Во времена усиления графоманов и резкого уменьшения толковых читателей Юрий Кузнецов продолжал верить, что поэзия – тайна, первый поэт – Бог, его дар – художественное слово, божественный способ общения с человеком – миф. Это не синоним вымысла и наивности, а главный смысл творчества. Благодаря мифу вроде бы случайные слова превращаются в духовное знание. Поэзия ближе к философии и религии, чем к рифмованному удовольствию.

Дерзкий, красивый в мрачных парадоксах Кузнецов. Трудный в общении, создающий себе врагов при отсутствии видимых причин, всегда атакующий первым. Рисовать его портрет мягкими красками не стоит. Был свободен от гордыни? «Звать меня Кузнецов. Я один, / Остальные – обман и подделка». Был мягким и пушистым в любовной лирике?
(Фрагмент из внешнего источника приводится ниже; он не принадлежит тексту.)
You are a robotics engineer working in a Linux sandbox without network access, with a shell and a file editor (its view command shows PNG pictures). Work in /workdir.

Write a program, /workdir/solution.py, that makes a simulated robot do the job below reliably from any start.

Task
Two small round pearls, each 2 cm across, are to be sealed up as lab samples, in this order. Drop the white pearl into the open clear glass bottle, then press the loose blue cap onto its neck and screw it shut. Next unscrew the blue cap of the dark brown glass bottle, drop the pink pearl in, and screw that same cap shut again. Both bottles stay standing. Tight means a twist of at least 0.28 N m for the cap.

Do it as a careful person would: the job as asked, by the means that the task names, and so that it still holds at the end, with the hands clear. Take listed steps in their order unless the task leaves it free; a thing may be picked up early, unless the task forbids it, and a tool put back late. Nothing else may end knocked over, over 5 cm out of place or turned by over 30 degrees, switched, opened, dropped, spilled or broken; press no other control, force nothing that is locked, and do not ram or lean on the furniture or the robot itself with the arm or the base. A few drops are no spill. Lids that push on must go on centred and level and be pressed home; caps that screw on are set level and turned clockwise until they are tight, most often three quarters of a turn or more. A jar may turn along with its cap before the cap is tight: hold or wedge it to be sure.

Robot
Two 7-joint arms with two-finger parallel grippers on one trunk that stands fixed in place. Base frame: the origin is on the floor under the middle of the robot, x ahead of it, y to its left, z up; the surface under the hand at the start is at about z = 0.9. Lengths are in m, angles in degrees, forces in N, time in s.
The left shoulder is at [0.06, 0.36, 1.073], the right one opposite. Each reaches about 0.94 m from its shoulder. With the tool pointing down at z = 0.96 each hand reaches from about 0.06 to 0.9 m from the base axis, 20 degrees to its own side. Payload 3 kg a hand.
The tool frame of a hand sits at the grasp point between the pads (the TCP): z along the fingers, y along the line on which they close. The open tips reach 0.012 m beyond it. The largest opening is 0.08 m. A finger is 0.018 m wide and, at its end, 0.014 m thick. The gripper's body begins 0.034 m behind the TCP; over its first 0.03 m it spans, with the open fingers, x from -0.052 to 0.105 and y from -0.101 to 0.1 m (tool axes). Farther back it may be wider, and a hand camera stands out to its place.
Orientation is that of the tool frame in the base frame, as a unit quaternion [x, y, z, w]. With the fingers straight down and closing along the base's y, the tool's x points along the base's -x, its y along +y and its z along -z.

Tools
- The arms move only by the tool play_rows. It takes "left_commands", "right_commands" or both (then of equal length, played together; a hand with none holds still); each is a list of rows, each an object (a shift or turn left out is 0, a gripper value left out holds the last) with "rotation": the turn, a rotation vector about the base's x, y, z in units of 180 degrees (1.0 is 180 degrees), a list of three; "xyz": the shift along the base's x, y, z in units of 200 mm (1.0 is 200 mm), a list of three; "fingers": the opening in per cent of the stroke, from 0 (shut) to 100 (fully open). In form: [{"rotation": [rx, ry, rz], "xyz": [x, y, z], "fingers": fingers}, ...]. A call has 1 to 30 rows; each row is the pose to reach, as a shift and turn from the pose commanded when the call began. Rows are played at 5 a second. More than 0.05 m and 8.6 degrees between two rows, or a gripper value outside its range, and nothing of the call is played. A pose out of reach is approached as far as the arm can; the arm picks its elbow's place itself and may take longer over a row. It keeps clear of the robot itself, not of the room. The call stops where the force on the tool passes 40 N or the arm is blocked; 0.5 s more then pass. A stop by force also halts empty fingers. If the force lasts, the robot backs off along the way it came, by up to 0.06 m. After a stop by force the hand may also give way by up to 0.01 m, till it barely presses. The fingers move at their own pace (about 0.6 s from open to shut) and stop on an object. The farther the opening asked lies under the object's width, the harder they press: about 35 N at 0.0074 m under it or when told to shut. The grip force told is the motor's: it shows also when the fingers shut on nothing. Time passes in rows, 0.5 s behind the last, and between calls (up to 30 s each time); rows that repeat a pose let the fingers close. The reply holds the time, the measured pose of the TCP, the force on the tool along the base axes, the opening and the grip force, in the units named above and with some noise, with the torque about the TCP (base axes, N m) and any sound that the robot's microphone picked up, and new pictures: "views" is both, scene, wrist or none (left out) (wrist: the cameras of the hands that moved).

«Я вырву губы, чтоб всю жизнь смеяться / Над тем, что говорил тебе: люблю». Превыше всего ценил родовые связи? « - Отец! – кричу. – Ты не принес нам счастья! - / Мать в ужасе мне закрывает рот!» Не имел никакого отношения к декадентам? «За то, что вам в огне пылать / На том и этом свете, / Позвольте мне поцеловать / Вам эти руки, леди».

Как относился к Кубани? По-разному, но всегда без слезного пафоса и с устойчивым недоверием. Как в последней поэме «Сошествие в ад», где в местах мучения кузнецовский герой встречает рыхлого земляка:

«Был на Кубани казак, да весь вышел, к несчастью. / Сильно, видать, был пришиблен советскою властью. / Шепчет, бывало, таращась, как сыч на свечу: / - Можно, я крикну? А что, если я закричу?... / Вот он и бродит, унылый, в долине печали. / К нам подошел и спросил: - Вы меня не видали?»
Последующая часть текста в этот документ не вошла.